La idea se fue acentuando con la llegada de las primeras películas de gangsters al cine local. A los doce años ya sabía qué quería ser de mayor: Lucky Luciano. Empezó a mascullar “mascarpone” entre dientes, porque Amanzio siempre lo decía. Lo que no sabía es que lo decía porque si decía lo que quería decir en realidad su padre le cruzaba la cara. Así dio principio a un aprendizaje sesgado del italiano que culminaría en la creación del dialecto siciliano del Bierzo muchos años después.

Montó su primera cuadrilla con tres amigos del colegio, curiosamente ninguno de los tres italiano: Luis, Pedro y Armando; o como ellos preferían: Luca “la Piedra”, Pietro “el Azucarillo” y Armando “el Lobo”. Leopoldo, tras un viaje a la playa del Sardinero, tomo como sobrenombre Don Marmitaco. Sus primeros intentos de extorsión no pasaron de las golosinas de sus compañeros de clase, pero cuando se cansaron de adoquines y piedras de azúcar empezaron a acosar a los hermanos mayores de estos. Al principio recogieron moretones, chichones y algún descalabro. Hasta la “omeletta”.

Don Marmitaco había sacado la idea de una película que había visto por la noche en la tele escondido detrás del sofá. Entre el mal ángulo y el sueño que tenía no comprendió gran cosa. Se le mezcló la cena con una vaga idea de juramento de sangre que hacían los hombres al entrar al servicio de la familia y una mano negra que aparecía de noche mientras todos dormían y amenazaba con grandes sufrimientos: la omeletta. Los cuatro hicieron el juramento de la omeletta una noche de luna llena, se cortaron la muñeca, vertieron la sangre en un cuenco y como a todos les daba reparo beber aquella porquería, se mojaron las manos y dejaron sus huellas sobre el lomo de una vaca.

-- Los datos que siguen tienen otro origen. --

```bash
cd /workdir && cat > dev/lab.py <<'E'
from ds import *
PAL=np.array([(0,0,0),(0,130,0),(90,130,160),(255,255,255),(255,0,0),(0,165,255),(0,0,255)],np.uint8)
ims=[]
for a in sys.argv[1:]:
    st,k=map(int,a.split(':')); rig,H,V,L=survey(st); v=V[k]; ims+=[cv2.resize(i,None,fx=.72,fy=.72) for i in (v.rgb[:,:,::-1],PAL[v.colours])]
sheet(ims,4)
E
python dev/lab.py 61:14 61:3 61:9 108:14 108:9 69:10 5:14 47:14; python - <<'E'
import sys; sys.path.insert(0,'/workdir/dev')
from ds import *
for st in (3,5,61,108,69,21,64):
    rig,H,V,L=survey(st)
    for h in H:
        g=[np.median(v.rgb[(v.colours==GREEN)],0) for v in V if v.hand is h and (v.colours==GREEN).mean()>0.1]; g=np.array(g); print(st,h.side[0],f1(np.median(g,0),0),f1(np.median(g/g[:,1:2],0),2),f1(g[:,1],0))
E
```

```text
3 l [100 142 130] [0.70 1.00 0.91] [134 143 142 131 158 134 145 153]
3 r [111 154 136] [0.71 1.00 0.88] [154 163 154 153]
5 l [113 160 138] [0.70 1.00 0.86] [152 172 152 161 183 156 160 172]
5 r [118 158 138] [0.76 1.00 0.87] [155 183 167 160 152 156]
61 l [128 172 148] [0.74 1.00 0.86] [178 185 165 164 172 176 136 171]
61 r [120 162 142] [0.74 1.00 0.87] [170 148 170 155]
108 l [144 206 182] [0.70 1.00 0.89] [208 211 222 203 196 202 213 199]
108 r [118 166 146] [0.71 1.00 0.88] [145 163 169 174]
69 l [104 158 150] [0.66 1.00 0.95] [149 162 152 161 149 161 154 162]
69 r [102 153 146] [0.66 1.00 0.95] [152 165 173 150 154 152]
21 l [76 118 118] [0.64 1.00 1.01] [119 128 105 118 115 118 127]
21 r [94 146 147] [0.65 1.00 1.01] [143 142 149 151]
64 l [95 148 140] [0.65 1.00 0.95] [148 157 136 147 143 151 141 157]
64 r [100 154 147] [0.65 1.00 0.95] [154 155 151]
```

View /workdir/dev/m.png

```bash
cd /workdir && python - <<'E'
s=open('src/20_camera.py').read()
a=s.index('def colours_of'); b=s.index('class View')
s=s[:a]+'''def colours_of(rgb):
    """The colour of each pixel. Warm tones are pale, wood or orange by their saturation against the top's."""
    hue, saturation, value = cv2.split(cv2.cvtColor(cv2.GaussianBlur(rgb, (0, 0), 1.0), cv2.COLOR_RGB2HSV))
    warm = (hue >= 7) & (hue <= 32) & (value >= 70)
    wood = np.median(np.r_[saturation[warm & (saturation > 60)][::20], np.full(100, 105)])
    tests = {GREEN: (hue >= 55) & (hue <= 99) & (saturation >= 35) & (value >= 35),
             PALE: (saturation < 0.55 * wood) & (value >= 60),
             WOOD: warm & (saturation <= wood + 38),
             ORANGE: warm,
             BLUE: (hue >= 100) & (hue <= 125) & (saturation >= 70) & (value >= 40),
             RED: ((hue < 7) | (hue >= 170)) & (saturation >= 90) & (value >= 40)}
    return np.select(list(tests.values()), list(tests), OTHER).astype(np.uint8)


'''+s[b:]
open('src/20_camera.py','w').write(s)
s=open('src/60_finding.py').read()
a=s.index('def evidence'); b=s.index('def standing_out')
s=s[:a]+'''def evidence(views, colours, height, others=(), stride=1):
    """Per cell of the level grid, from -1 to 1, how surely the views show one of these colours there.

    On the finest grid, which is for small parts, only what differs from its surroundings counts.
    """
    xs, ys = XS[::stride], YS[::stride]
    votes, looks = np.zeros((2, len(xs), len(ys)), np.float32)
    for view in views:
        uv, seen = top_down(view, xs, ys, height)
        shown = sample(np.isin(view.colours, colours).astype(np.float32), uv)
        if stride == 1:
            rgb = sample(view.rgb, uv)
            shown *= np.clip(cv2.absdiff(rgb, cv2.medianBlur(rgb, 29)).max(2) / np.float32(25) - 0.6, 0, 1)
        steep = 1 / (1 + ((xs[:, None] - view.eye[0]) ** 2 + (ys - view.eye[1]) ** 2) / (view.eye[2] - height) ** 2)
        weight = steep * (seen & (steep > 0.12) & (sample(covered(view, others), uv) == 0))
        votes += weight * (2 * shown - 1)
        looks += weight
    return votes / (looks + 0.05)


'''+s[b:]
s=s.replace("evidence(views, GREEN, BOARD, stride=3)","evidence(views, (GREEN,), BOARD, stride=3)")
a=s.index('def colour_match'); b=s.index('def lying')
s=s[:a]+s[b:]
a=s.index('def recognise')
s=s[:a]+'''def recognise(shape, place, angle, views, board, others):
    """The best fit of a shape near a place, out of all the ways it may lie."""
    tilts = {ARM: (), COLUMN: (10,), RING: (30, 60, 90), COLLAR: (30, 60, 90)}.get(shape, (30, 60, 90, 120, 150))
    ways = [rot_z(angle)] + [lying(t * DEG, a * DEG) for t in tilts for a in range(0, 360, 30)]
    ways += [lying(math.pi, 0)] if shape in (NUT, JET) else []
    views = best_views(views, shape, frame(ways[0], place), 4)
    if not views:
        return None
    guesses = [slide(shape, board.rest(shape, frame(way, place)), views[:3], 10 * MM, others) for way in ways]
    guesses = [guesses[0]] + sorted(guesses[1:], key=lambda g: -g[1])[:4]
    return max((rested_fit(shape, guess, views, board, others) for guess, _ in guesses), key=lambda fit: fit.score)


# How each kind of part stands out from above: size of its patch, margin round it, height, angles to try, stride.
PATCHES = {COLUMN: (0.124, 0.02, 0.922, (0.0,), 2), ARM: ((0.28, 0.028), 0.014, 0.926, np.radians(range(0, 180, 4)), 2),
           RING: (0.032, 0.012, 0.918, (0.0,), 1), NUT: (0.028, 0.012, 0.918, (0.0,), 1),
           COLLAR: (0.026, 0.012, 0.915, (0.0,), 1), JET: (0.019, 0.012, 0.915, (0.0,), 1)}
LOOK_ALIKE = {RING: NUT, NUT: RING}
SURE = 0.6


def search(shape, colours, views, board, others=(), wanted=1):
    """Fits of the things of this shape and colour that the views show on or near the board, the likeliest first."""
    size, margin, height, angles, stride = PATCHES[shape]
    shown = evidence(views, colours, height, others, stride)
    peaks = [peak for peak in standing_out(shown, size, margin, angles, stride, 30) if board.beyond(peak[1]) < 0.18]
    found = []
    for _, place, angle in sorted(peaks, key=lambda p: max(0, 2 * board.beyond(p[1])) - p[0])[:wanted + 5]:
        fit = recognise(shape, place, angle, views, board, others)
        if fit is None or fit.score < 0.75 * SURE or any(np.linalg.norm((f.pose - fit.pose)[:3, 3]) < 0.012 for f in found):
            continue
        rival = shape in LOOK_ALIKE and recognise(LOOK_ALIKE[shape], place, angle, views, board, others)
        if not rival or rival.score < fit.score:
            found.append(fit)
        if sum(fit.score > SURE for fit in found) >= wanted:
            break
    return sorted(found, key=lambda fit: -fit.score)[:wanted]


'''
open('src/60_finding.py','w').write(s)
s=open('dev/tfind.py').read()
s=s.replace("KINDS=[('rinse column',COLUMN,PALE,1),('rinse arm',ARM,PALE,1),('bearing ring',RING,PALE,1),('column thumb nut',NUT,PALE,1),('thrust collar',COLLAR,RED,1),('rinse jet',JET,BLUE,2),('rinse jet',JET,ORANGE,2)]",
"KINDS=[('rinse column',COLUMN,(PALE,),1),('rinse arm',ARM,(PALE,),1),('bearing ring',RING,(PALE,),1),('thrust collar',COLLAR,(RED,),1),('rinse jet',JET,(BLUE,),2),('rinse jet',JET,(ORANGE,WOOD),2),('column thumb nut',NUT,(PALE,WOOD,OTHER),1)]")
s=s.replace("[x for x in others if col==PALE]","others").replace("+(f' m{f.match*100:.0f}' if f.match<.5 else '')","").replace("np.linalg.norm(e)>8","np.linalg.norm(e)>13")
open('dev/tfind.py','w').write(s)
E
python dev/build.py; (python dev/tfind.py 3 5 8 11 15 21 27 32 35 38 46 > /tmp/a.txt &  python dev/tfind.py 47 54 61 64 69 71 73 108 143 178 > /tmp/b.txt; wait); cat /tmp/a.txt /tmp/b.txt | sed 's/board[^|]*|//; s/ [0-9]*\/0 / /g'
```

Luego volvieron a sus casas, todos menos Luca, que se había seccionado un tendón de la muñeca y tuvo que pasar un par de días en el hospital y vacunarse del tetanos.

El rito de paso les dio fuerza. Todos aquellos que les habían apaleado despertaron al lado de un ratón muerto y un papel con una mano negra y las palabras “il nostro corpo” con el significado (para sus autores) “eres nuestro”. Habían tardado un par de semanas en recoger ratones suficientes y tuvo que acabar con ellos Luca con la escayola, porque a los demás les daban grima los chillidos de agonía. Pero sirvieron su cometido, todos los chavales pensaban que estaban idos de la cabeza y eran capaces de cualquier cosa. Cuando se los encontraban en el camino, Luca todavía con las manchas de sangre en la escayola, el arrojo con que les habían combatido anteriormente se esfumaba.

Esa fue su primera lección: si no tienes fuerza, aparéntalo.

También fue su última lección, sus cerebros no daban para mucho más. Con dedicación ciega, sin embargo, ese único mandamiento les bastó para montar un pequeño imperio que lindaba con la mafia gallega por el norte y la mafia rusa por el sur. Y ese imperio era amenazado ahora por Don Giovanni, un verdadero italiano, de Calabria, que no entendía ni de la omeletta ni del mascarpone. Luca había perdido un ojo intentando negociar con Don Giovanni, que no había entendido una palabra de su siciliano del Bierzo y pensó que se burlaban de él. Así que Don Marmitaco decidió que su única ley no servía de nada si no podían comunicarse y lo que había que hacer era acabar con él.

Un primo de un amigo había conseguido una separación rápida y permanente gracias a un consejo de un conocido al que alguien le había recomendado una forma de deshacerse de quien quisiera por seis mil euritos y un fax a un monasterio de Teruel. Don Marmitaco lo había intentado y había recibido una respuesta sorprendente. Tras hablar con un monje había optado por mostrar su posición de fuerza, pero nada había sucedido. Eso le había llevado a organizar la muerte del cajero, al que nadie conocía y habían elegido al azar por su página de Facebook. Lo que son las cosas, si el sol no se hubiera reflejado en el ojo de cristal de Luca, nunca hubieran visto el destello de la pajita que utilizó el asesino para deshacerse del cajero y su vigilancia de 24 horas hubiera sido inútil, pero la vieron, y fue mortal.